This decline is natural after strong and sharp gains for the currency pair, which moved on its impact towards the resistance level of 116.35, its highest in five years, at the beginning of 2022 trading. The US dollar rose again during the last session of last week's trading but was hurtling after incurring heavy losses against all the major currencies. Some analysts warned that the downward correction could extend further in the coming weeks and months. The exchange rates of the US dollar were stable on Friday, but it still witnessed its biggest weekly decline since September. This came after the comments of Federal Reserve Chairman Jerome Powell, on Wednesday which was followed by a wave of selling that was seen by many as profit taking by speculative traders.
The recent losses were significant, but some warn that they may extend further in the short term now that market rates are fully aware of the possibility of three to four US rate hikes this year. The dollar had risen for six months before that, as market participants built their biggest bet on the currency since the start of the coronavirus crisis, although it came under pressure last week after Chairman Powell appeared to endorse market expectations about a central bank rate.

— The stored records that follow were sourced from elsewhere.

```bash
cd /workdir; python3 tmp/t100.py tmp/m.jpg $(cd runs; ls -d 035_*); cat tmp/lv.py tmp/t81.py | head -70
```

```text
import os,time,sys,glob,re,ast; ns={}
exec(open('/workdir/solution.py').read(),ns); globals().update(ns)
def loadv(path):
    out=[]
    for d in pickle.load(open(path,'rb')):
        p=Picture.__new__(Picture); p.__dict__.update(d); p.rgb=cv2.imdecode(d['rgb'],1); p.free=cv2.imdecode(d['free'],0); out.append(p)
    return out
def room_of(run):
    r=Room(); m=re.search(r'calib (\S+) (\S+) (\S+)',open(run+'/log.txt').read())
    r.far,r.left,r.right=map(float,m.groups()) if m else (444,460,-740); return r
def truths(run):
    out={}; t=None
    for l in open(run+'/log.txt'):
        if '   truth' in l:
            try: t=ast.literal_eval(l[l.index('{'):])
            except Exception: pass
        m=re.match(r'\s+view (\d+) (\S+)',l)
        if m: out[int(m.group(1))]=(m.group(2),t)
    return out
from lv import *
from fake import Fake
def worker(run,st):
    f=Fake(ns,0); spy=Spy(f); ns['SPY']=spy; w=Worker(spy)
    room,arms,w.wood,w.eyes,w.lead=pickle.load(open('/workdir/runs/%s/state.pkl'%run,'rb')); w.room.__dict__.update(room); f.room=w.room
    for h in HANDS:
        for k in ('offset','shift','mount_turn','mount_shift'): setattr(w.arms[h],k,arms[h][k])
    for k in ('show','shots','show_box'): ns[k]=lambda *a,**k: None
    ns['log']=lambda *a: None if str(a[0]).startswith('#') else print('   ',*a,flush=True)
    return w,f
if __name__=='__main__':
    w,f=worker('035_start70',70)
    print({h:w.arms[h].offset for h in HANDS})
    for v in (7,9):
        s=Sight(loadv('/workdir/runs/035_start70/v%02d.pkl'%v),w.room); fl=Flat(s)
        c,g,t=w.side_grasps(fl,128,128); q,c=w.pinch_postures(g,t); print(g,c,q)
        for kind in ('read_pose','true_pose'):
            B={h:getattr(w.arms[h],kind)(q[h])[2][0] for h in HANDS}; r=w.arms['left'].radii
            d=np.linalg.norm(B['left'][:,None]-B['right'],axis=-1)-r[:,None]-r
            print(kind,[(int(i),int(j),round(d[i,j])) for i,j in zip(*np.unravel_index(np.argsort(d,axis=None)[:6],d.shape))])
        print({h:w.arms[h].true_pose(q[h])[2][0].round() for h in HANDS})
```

There are many factors that could weigh on it even more in the near term. We believe that the Fed's increasingly rapid shift towards a more hawkish policy stance will eventually push the dollar higher against most other currencies this year.
We see investors' assumptions about the future peak of US interest rates likely to be too low, citing market pricing that recently suggested that the Fed fund rate is likely to exceed 1.75% by the first months of 2024. Capital Economics told clients that US borrowing costs are likely to rise further than this, and sooner than investors give credit, makes market-wide recognition a potential catalyst for the next trajectory of higher dollar exchange rates later this year.
While some have warned that additional profit-taking could keep the dollar on its back foot for a while, many analysts and economists still expect the US currency to advance further against other major currencies for 2022 in general. While future upgrades to the Fed rate forecast could push the greenback back in late 2022, dollar bulls may be vulnerable to any signs of an inflation reversal, given that the effects of the statistical base will affect the annual rate during most of this year. Meanwhile, the US dollar will also be weak over the coming weeks if upcoming policy decisions from the Bank of Japan and the European Central Bank confirm that inflation pressures are also starting to make policy makers in Tokyo and Europe nervous.
This comes after Reuters reported on Friday that BoJ policy makers at this month's meeting are likely to discuss when and how to start raising interest rates due to recent increases in Japanese inflation. Almost every country on the planet like Japan is experiencing inflationary pressures, but you have to look it up more seriously in Japan and the data still points to a different inflation picture. There is a BoJ policy meeting this week and we would be very surprised to hear Governor Kuroda give this story so much credibility at all.
According to the technical analysis of the pair: On the daily chart below, there is a clear breakout of the bullish channel for the USD/JPY currency pair. As mentioned before, the return of the currency pair towards the support level 113.30 will increase the bears’ control to move further downward. The next most important support levels may be 112.80 And 111.90, of which I prefer to go back to buying the currency pair. To return to its stronger bullish channel, the bulls will move towards the psychological resistance 115.00 again. Today is a US holiday and the currency pair will be affected more by whether or not investors take risks.